I do. I also use classical math. (Much in the same way that I sometimes use non-abelian groups and I also sometimes use abelian groups).
Hogwash? In what way could intuitionistic mathematics be hogwash? “Well, clearly, the law of the excluded middle is true. It’s hogwash to deny it.” This is a bit like saying “Well, clearly, commutativity is true. It’s hogwash to deny it.” or “Well, clearly, the non-existence of a square root of -1 is true. It’s hogwash to deny it.” (And the fellow committed to the other point of view could say, just as dogmatically, “Well, clearly, the principle of universal continuity is true. It’s hogwash to deny it.”)
As always, one can trade off assumptions for generality… Intuitionistic logic is more general than classical logic. By not assuming the law of the excluded middle, one obtains results which hold more widely. For example, the sheaves over a topological space form a model of intuitionistic set theory, one which will almost never be classical (for the open sets form a Heyting algebra, not a Boolean algebra). Intuitionistic mathematics works very well for describing the “internal logic of the computable universe” (the law of the excluded middle fails in this context because not all properties are computably decidable), and, of course, given the remark which started this whole sidetrack, for describing the “internal logic of the continuous universe” as well. Forcing arguments in set theory are perhaps best understood as involving passage through an intermediate intuitionistic construction (cf. Cohen’s notion of “strong forcing”). The Curry-Howard correspondence reveals intuitionistic logic in the type systems of programming languages. Mathematics brims with contexts where intuitionistic logic can be usefully applied.

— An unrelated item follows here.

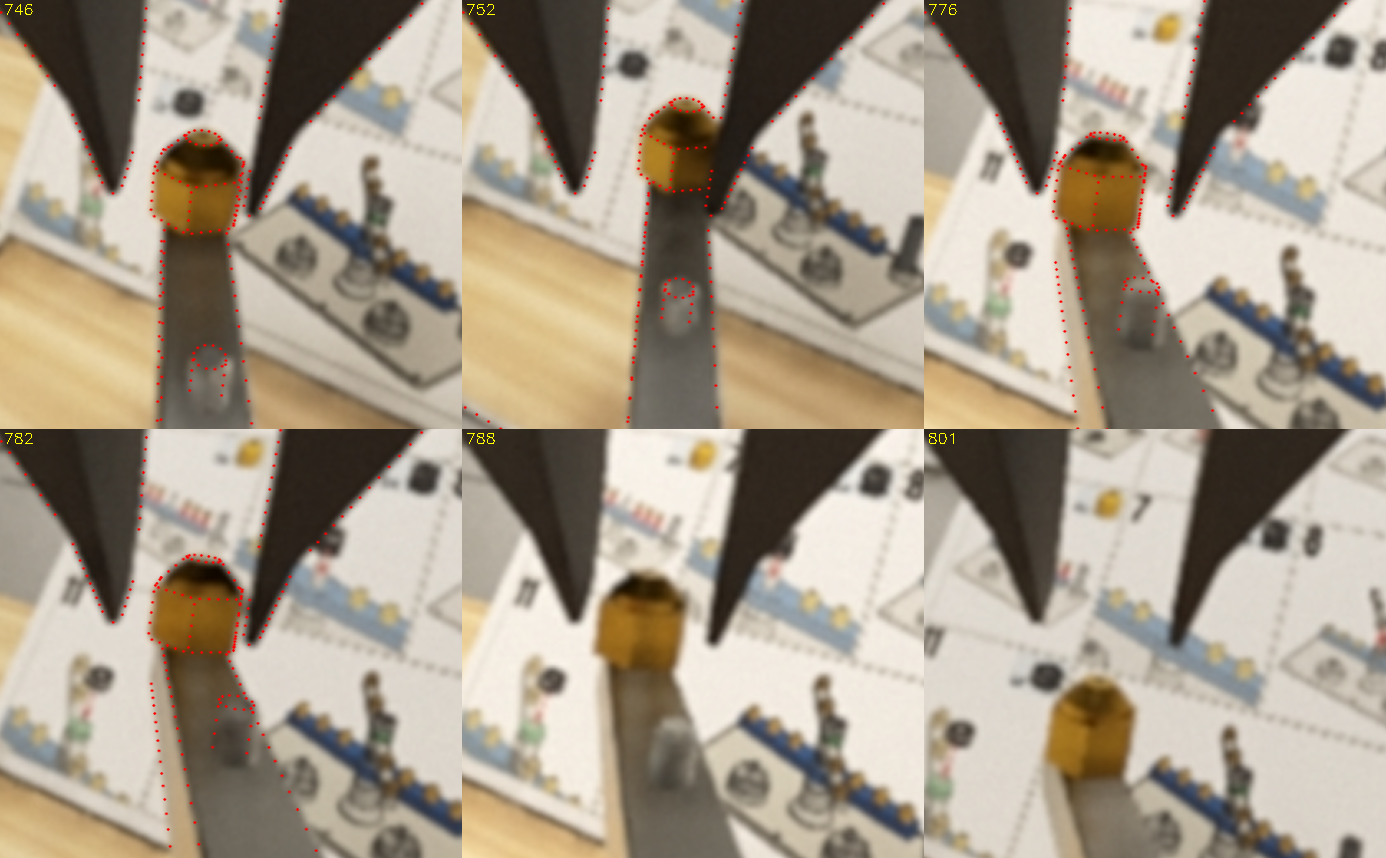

You can always talk about these things without the language of intuitionistic mathematics, of course, but the language is convenient. It helpfully points out the analogies that exist to classical mathematics, while also demarcating where those analogies end.
And intuitionistic mathematics can be fun. It’s fun to work in intuitionistic mathematics, and avail oneself of possibilities which would classically be barred. Smooth infinitesimal analysis (where R contains infinitesimals and all functions from R to R are infinitely differentiable, agreeing exactly with their first-order approximations on infinitesimal inputs) is fun. If you don’t want to worry about hassles of non-smoothness, you don’t have to. An intuitionistic framework can be more convenient than a classical one, depending on what you’re doing.
And all the same for other logics as well… linear logic, quantum logic, non-commutative logics. Every nice rule system is worth thinking about. Of course, no one person has time to study everything, but everything is worth studying.